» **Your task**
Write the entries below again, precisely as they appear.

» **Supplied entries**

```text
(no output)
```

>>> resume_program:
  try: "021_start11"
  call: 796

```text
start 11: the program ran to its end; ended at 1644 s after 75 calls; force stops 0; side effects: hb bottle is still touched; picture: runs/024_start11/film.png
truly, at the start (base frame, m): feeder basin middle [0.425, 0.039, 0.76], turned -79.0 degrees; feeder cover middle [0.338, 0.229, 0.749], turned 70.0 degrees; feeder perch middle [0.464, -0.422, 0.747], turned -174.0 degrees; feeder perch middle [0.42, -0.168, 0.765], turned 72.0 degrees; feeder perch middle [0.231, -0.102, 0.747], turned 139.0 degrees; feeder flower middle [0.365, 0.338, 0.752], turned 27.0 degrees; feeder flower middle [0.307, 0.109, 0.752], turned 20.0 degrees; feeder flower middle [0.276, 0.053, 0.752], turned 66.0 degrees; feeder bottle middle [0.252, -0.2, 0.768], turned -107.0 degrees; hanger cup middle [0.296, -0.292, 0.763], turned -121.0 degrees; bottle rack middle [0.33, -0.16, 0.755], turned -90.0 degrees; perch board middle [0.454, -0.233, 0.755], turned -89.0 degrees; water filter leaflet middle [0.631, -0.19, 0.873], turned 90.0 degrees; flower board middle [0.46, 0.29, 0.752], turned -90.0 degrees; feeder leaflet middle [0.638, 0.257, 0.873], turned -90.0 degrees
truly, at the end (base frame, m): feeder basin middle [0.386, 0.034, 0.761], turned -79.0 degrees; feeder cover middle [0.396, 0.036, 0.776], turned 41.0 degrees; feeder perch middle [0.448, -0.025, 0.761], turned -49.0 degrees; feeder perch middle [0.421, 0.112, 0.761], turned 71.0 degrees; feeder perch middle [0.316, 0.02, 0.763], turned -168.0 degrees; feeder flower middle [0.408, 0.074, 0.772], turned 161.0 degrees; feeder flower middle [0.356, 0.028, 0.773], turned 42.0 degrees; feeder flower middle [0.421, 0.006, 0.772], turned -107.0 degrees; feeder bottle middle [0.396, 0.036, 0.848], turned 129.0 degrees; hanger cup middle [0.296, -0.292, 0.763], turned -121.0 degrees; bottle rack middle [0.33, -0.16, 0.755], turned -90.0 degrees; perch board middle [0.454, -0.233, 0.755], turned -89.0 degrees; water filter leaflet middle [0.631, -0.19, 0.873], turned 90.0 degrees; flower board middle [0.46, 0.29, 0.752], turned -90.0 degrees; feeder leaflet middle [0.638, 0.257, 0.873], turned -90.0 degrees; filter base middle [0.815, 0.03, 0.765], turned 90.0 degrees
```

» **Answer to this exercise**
```text
(no output)
```

>>> resume_program:
  try: "021_start11"
  call: 796

```text
start 11: the program ran to its end; ended at 1644 s after 75 calls; force stops 0; side effects: hb bottle is still touched; picture: runs/024_start11/film.png
truly, at the start (base frame, m): feeder basin middle [0.425, 0.039, 0.76], turned -79.0 degrees; feeder cover middle [0.338, 0.229, 0.749], turned 70.0 degrees; feeder perch middle [0.464, -0.422, 0.747], turned -174.0 degrees; feeder perch middle [0.42, -0.168, 0.765], turned 72.0 degrees; feeder perch middle [0.231, -0.102, 0.747], turned 139.0 degrees; feeder flower middle [0.365, 0.338, 0.752], turned 27.0 degrees; feeder flower middle [0.307, 0.109, 0.752], turned 20.0 degrees; feeder flower middle [0.276, 0.053, 0.752], turned 66.0 degrees; feeder bottle middle [0.252, -0.2, 0.768], turned -107.0 degrees; hanger cup middle [0.296, -0.292, 0.763], turned -121.0 degrees; bottle rack middle [0.33, -0.16, 0.755], turned -90.0 degrees; perch board middle [0.454, -0.233, 0.755], turned -89.0 degrees; water filter leaflet middle [0.631, -0.19, 0.873], turned 90.0 degrees; flower board middle [0.46, 0.29, 0.752], turned -90.0 degrees; feeder leaflet middle [0.638, 0.257, 0.873], turned -90.0 degrees
truly, at the end (base frame, m): feeder basin middle [0.386, 0.034, 0.761], turned -79.0 degrees; feeder cover middle [0.396, 0.036, 0.776], turned 41.0 degrees; feeder perch middle [0.448, -0.025, 0.761], turned -49.0 degrees; feeder perch middle [0.421, 0.112, 0.761], turned 71.0 degrees; feeder perch middle [0.316, 0.02, 0.763], turned -168.0 degrees; feeder flower middle [0.408, 0.074, 0.772], turned 161.0 degrees; feeder flower middle [0.356, 0.028, 0.773], turned 42.0 degrees; feeder flower middle [0.421, 0.006, 0.772], turned -107.0 degrees; feeder bottle middle [0.396, 0.036, 0.848], turned 129.0 degrees; hanger cup middle [0.296, -0.292, 0.763], turned -121.0 degrees; bottle rack middle [0.33, -0.16, 0.755], turned -90.0 degrees; perch board middle [0.454, -0.233, 0.755], turned -89.0 degrees; water filter leaflet middle [0.631, -0.19, 0.873], turned 90.0 degrees; flower board middle [0.46, 0.29, 0.752], turned -90.0 degrees; feeder leaflet middle [0.638, 0.257, 0.873], turned -90.0 degrees; filter base middle [0.815, 0.03, 0.765], turned 90.0 degrees
```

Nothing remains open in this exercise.